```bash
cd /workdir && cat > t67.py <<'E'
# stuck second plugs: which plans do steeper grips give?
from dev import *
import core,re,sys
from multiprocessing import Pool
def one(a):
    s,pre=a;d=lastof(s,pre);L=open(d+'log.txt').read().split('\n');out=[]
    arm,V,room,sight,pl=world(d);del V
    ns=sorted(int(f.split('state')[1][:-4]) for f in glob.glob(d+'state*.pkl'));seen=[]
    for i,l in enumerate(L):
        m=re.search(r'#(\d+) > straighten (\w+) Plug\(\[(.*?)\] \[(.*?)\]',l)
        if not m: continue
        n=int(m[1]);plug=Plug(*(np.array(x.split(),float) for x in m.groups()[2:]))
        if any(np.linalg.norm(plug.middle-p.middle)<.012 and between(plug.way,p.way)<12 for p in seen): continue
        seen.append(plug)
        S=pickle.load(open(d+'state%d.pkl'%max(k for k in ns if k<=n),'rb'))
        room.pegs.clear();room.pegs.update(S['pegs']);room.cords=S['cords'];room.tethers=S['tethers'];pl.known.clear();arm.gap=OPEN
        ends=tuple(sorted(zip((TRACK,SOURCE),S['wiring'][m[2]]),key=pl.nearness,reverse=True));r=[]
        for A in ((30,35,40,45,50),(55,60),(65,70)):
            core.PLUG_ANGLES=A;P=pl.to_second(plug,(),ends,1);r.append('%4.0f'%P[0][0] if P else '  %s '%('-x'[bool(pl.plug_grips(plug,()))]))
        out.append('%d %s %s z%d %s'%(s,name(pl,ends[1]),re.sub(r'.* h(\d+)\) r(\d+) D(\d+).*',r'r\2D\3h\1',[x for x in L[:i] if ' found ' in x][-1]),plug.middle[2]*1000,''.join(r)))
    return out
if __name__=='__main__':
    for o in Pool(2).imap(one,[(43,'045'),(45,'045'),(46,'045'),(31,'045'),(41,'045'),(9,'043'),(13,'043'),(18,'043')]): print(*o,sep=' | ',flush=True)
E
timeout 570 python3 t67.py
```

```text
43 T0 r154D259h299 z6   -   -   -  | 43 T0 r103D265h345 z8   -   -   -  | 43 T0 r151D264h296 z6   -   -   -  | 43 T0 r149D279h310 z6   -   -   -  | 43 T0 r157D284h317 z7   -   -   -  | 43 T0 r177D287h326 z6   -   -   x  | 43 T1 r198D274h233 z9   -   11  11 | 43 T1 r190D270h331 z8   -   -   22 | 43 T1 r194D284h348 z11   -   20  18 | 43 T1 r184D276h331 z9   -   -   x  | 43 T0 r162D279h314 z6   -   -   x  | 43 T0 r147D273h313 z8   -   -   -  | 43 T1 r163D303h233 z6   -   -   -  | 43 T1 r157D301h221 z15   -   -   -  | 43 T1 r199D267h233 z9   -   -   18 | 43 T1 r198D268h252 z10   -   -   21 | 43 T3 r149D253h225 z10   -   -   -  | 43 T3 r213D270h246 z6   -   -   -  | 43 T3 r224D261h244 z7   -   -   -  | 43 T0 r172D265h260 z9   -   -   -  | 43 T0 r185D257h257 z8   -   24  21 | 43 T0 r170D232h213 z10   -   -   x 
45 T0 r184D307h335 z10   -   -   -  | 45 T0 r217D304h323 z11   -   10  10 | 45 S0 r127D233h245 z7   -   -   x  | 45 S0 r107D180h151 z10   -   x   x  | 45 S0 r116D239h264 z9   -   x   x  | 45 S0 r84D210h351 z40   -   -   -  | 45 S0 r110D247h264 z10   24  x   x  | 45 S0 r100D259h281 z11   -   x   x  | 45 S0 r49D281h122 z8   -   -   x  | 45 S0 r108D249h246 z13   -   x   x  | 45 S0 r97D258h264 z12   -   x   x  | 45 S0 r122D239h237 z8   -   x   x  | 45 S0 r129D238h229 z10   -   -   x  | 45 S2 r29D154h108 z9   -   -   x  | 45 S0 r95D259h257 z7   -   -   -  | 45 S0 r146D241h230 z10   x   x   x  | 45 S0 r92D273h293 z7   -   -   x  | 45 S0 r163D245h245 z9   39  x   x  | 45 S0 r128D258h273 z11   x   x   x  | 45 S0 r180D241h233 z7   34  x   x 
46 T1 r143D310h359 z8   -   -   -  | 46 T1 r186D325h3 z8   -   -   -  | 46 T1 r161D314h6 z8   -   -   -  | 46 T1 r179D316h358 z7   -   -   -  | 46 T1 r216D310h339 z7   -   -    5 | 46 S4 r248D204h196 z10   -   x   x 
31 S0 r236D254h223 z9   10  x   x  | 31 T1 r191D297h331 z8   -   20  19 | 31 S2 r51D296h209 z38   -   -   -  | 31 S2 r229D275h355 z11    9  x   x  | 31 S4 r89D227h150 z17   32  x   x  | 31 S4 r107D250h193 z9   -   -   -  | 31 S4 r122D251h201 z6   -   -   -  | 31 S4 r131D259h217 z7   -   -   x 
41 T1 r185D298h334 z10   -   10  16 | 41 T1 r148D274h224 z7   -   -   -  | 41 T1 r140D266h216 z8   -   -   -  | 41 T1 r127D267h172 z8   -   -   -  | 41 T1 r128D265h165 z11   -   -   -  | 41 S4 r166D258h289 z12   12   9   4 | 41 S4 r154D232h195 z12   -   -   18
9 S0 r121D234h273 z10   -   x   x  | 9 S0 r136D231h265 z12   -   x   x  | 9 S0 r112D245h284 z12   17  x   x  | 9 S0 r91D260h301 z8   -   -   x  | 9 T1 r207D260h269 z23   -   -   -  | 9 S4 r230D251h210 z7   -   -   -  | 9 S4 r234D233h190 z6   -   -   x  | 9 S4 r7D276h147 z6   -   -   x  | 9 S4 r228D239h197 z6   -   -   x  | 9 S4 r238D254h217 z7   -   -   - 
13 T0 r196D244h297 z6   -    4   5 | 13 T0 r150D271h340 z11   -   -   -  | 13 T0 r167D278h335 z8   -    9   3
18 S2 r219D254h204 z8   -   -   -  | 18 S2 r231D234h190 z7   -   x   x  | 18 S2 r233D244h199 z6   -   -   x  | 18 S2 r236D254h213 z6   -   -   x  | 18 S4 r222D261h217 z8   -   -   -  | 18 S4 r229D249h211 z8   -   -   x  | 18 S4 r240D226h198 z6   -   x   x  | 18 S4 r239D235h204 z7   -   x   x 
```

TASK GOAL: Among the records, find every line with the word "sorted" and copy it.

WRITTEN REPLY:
    ns=sorted(int(f.split('state')[1][:-4]) for f in glob.glob(d+'state*.pkl'));seen=[]
        ends=tuple(sorted(zip((TRACK,SOURCE),S['wiring'][m[2]]),key=pl.nearness,reverse=True));r=[]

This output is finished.